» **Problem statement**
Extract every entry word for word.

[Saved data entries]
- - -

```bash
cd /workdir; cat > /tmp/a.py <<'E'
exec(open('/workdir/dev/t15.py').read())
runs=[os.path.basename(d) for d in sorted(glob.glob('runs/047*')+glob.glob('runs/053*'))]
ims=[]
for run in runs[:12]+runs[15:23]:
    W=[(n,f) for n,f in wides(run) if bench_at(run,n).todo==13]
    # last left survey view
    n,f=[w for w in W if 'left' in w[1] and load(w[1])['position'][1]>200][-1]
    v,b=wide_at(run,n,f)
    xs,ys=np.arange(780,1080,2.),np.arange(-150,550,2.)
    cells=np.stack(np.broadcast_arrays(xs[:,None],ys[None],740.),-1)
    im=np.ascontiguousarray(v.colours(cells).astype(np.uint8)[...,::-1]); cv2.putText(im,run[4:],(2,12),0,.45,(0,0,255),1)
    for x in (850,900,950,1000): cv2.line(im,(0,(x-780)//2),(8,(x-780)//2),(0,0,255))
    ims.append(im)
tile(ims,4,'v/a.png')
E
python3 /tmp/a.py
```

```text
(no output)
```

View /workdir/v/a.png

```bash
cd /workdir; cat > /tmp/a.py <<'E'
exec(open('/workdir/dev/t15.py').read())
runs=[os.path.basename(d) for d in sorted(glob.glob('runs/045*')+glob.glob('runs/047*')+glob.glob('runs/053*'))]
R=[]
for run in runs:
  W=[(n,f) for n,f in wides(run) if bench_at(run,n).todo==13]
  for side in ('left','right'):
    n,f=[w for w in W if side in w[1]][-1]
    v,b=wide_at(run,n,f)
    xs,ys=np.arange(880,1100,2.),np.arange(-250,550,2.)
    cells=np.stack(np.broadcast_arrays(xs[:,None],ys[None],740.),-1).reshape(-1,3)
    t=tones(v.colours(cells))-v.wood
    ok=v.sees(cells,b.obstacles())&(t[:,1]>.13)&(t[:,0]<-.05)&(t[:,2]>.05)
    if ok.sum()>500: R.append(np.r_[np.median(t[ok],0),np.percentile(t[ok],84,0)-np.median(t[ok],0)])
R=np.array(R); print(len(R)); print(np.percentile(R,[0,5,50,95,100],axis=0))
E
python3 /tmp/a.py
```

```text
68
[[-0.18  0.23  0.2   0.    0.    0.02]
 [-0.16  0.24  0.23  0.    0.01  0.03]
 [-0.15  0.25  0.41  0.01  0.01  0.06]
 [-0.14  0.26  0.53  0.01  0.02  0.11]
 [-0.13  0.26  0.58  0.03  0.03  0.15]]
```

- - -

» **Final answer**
```bash
cd /workdir; cat > /tmp/a.py <<'E'
exec(open('/workdir/dev/t15.py').read())
runs=[os.path.basename(d) for d in sorted(glob.glob('runs/047*')+glob.glob('runs/053*'))]
ims=[]
for run in runs[:12]+runs[15:23]:
    W=[(n,f) for n,f in wides(run) if bench_at(run,n).todo==13]
    # last left survey view
    n,f=[w for w in W if 'left' in w[1] and load(w[1])['position'][1]>200][-1]
    v,b=wide_at(run,n,f)
    xs,ys=np.arange(780,1080,2.),np.arange(-150,550,2.)
    cells=np.stack(np.broadcast_arrays(xs[:,None],ys[None],740.),-1)
    im=np.ascontiguousarray(v.colours(cells).astype(np.uint8)[...,::-1]); cv2.putText(im,run[4:],(2,12),0,.45,(0,0,255),1)
    for x in (850,900,950,1000): cv2.line(im,(0,(x-780)//2),(8,(x-780)//2),(0,0,255))
    ims.append(im)
tile(ims,4,'v/a.png')
E
python3 /tmp/a.py
```

```text
(no output)
```

View /workdir/v/a.png

```bash
cd /workdir; cat > /tmp/a.py <<'E'
exec(open('/workdir/dev/t15.py').read())
runs=[os.path.basename(d) for d in sorted(glob.glob('runs/045*')+glob.glob('runs/047*')+glob.glob('runs/053*'))]
R=[]
for run in runs:
  W=[(n,f) for n,f in wides(run) if bench_at(run,n).todo==13]
  for side in ('left','right'):
    n,f=[w for w in W if side in w[1]][-1]
    v,b=wide_at(run,n,f)
    xs,ys=np.arange(880,1100,2.),np.arange(-250,550,2.)
    cells=np.stack(np.broadcast_arrays(xs[:,None],ys[None],740.),-1).reshape(-1,3)
    t=tones(v.colours(cells))-v.wood
    ok=v.sees(cells,b.obstacles())&(t[:,1]>.13)&(t[:,0]<-.05)&(t[:,2]>.05)
    if ok.sum()>500: R.append(np.r_[np.median(t[ok],0),np.percentile(t[ok],84,0)-np.median(t[ok],0)])
R=np.array(R); print(len(R)); print(np.percentile(R,[0,5,50,95,100],axis=0))
E
python3 /tmp/a.py
```

```text
68
[[-0.18  0.23  0.2   0.    0.    0.02]
 [-0.16  0.24  0.23  0.    0.01  0.03]
 [-0.15  0.25  0.41  0.01  0.01  0.06]
 [-0.14  0.26  0.53  0.01  0.02  0.11]
 [-0.13  0.26  0.58  0.03  0.03  0.15]]
```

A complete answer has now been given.